Methods: Phase IV, multicenter, prospective, randomized open-label clinical trial. Patients were randomized into an immediate therapy arm (starting antiretroviral therapy (ART) within 7 days after initiation of OI treatment) versus a deferred arm (starting ART after completing the OI-therapy). All patients were followed for 24 weeks. The rates of clinical progression (death, new or relapsing opportunistic infections (OI) and other grade 4 clinical endpoints) were compared, using a combined primary endpoint. Secondary endpoints were hospitalization rates after completion of OI treatment, incidence of immune reconstitution inflammatory syndrome (IRIS), virologic and immunological outcome, adherence to proteinase-inhibitor based antiretroviral therapy (ART) protocol and quality of life.

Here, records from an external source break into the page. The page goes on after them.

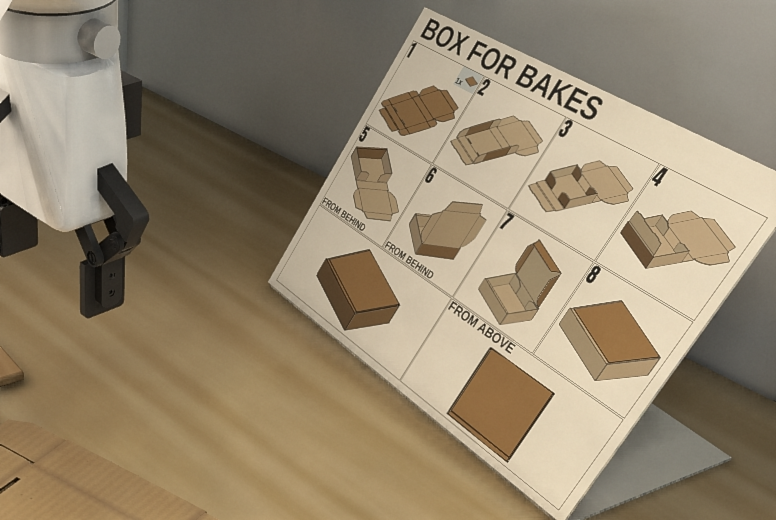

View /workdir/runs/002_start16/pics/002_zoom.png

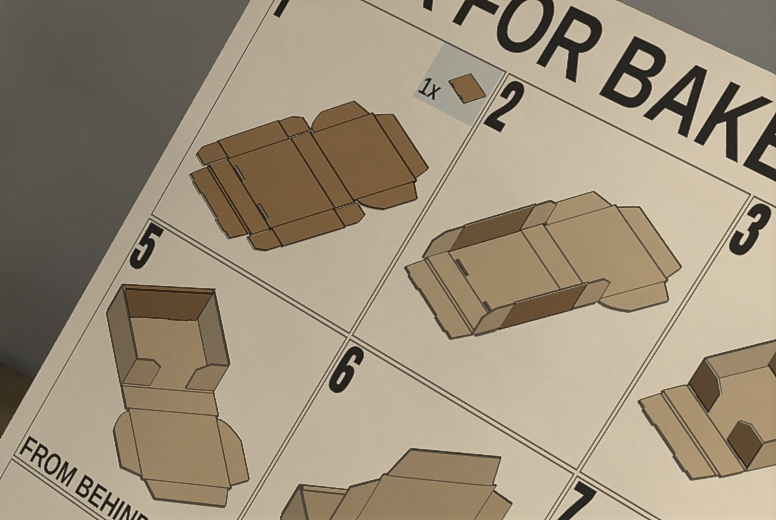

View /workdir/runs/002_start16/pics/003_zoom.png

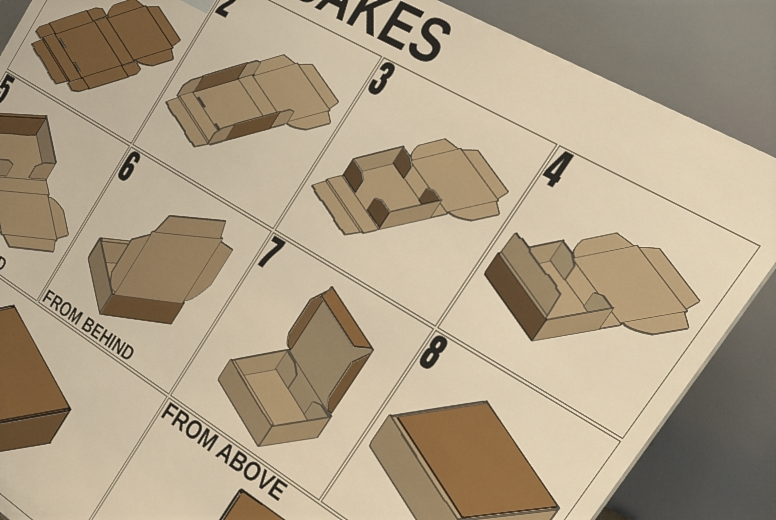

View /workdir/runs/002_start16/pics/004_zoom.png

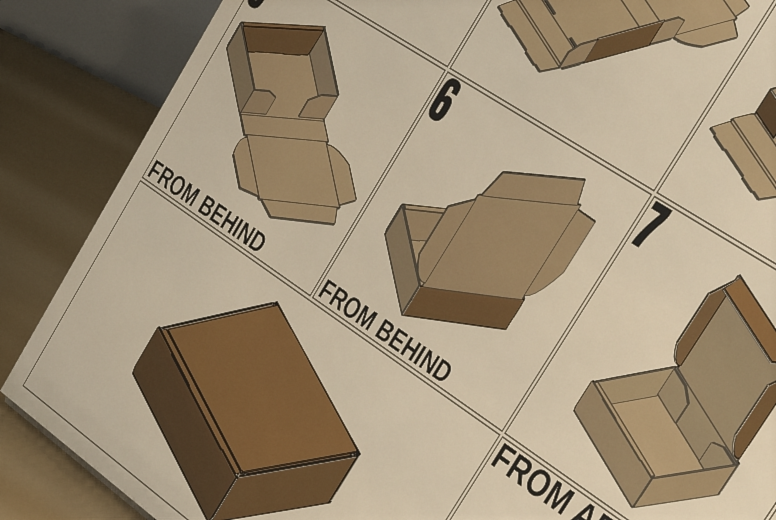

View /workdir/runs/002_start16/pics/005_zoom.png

Results: 61 patients (11 patients suffering TE, 50 with PCP) were enrolled. No differences between the two therapy groups in all examined primary and secondary endpoints could be identified: immunological and virologic outcome was similar in both groups, there was no significant difference in the incidence of IRIS (11 and 10 cases), furthermore 9 events (combined endpoint of death, new/relapsing OI and grade 4 events) occurred in each group.
Conclusions: In summary, this study supports the notion that immediate initiation of ART with a ritonavir-boosted proteinase-inhibitor and two nucleoside reverse transcriptase inhibitors is safe and has no negative effects on incidence of disease progression or IRIS, nor on immunological and virologic outcomes or on quality of life.